You probably are indeed getting an overflow, because it's not using an integer... it's using a long, in the form of an FInt, which is basically fixed-integer math.  You're going to have a lot of problems with that, because the maximum of that is... 12 bits less than a long, IIRC?  I don't recall what that works out to, but it's much lower than the int ceiling IIRC.

Revised the following thoughts at the bottom after reading the code more carefully.
What I suggest is that you offset each of these points to the zero position and have them all be relative.  So basically if you use their offset (negative or positive) from the center of the battlefield (Engine_AIW2.Instance.CombatCenter), you'll have vastly smaller numbers and use both the positive and negative part of the integer range.  There are a variety of kinds of calculations that work best if their math is centered around the actual centerpoint as if the centerpoint were 0,0 in it's own "local coordinate space," anyway. 

...But then there are others that work better if all the numbers stay in the positive integer range and never go negative, hence us having the battlefield offset the way it is.

Another option would be to use System.Numerics.Vector4 or similar, and then add them as those.  If you do those as vector operations ( centroid /= knockbackCount ), then it actually will run twice as fast as the code you have here does.  System.Numerics.Vectors use SIMD, which gives you 2-4 operations for the cost of one, when it comes to the additions and divisions, etc.  They also don't have the same sort of precision problems in general.

What they DO have, unfortunately, is a tendency to be slightly different on different machines.  So there's a slight drift that will come out of the knockback that will have to be fixed via desync-fixing code that is already planned anyway.  So if you can do it with ArcenPoints, that's awesome because that will be deterministic.  But if you're having trouble with that, then the alternative is not bad at all.

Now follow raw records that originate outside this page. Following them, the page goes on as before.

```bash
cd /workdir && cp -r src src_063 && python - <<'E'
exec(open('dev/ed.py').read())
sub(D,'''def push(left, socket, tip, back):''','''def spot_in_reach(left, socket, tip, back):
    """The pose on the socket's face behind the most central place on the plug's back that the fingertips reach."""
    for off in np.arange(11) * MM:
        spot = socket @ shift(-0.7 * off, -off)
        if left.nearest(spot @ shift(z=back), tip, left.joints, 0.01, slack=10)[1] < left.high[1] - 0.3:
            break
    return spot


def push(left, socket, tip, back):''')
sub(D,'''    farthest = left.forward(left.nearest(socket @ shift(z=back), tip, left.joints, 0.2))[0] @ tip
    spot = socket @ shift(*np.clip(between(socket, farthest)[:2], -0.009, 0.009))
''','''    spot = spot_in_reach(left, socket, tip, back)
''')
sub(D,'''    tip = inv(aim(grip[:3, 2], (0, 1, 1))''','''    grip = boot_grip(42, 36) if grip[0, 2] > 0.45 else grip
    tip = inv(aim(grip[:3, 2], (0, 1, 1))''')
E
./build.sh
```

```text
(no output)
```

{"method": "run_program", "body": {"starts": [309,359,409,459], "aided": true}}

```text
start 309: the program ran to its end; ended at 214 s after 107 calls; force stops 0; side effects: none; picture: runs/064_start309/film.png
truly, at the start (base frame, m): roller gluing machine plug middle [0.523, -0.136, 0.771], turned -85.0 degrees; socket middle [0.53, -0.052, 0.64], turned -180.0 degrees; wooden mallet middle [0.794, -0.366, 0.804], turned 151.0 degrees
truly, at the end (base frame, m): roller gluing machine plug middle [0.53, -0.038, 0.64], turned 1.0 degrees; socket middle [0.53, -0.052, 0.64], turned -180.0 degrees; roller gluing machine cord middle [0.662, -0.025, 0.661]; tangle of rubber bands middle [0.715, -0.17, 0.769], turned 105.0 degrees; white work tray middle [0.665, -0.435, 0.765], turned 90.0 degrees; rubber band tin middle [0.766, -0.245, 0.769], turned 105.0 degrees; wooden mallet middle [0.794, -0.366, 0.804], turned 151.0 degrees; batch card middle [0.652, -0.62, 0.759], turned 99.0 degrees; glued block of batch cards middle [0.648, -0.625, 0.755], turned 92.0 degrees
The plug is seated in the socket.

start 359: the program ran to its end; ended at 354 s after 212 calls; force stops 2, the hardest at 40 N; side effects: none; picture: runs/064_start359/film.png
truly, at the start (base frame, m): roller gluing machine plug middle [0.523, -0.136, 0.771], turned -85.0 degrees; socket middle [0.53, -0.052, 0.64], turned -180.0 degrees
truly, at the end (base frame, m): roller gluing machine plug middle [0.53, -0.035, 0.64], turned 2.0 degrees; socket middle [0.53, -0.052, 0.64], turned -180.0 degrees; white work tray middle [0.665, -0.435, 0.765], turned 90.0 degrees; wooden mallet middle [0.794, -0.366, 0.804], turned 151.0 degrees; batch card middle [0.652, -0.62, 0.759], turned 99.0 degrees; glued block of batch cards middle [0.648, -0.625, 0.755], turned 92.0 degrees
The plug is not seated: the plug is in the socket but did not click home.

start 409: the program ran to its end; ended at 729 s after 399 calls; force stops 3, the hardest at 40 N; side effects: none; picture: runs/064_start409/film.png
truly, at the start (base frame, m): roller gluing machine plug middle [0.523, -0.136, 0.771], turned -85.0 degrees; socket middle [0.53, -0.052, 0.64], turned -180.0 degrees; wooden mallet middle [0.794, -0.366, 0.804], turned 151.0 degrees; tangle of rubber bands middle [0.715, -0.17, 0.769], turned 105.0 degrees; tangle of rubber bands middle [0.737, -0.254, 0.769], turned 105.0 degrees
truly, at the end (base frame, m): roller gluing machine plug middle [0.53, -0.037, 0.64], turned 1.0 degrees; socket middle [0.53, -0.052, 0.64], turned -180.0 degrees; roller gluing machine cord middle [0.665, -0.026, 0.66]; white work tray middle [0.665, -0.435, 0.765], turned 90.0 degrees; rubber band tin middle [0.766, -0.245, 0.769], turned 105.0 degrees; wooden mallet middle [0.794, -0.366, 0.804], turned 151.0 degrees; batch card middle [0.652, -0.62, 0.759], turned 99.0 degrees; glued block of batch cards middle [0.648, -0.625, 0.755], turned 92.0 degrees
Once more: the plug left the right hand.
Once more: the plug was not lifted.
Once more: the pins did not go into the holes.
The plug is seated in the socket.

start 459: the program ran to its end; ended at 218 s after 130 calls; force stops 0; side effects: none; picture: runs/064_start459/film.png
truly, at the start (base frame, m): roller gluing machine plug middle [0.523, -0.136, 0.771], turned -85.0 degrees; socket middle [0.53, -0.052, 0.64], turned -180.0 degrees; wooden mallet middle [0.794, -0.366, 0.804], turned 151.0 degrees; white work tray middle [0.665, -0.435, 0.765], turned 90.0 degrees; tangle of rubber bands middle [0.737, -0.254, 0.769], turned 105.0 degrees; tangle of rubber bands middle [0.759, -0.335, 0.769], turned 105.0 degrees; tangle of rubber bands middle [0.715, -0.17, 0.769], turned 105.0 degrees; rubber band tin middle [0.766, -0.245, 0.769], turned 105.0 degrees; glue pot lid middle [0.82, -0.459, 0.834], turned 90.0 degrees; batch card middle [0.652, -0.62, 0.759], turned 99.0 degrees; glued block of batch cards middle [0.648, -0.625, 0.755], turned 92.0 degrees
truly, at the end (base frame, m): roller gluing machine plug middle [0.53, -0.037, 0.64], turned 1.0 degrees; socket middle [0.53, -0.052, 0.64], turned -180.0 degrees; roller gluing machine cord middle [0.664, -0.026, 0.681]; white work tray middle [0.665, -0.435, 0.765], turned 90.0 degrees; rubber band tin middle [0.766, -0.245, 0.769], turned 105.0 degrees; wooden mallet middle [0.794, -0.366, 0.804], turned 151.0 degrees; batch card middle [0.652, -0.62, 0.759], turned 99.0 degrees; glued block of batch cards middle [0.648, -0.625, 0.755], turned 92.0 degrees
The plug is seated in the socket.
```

Revised thoughts on the knockback centroids after re-reading your code:

- It looks like you're already centering this on zero, which makes sense to me.  I'm guessing that you're using the sources of knockback as magnitude offsets from the point of the ship, is that correct?  So if my ship is at 12444,50660 position, but gets knocked back by 1200,-600 relative to that, that's what is in the knockbackList... I hope?  If so, then I can't see how you'd be getting an overflow issue. 

- If not, then I can see why the overflow issue is probably happening, and so just subtracting Engine_AIW2.Instance.CombatCenter from every knockbackList.LeftItem before it is added, and then at the end adding Engine_AIW2.Instance.CombatCenter to the centroid, would solve the problem.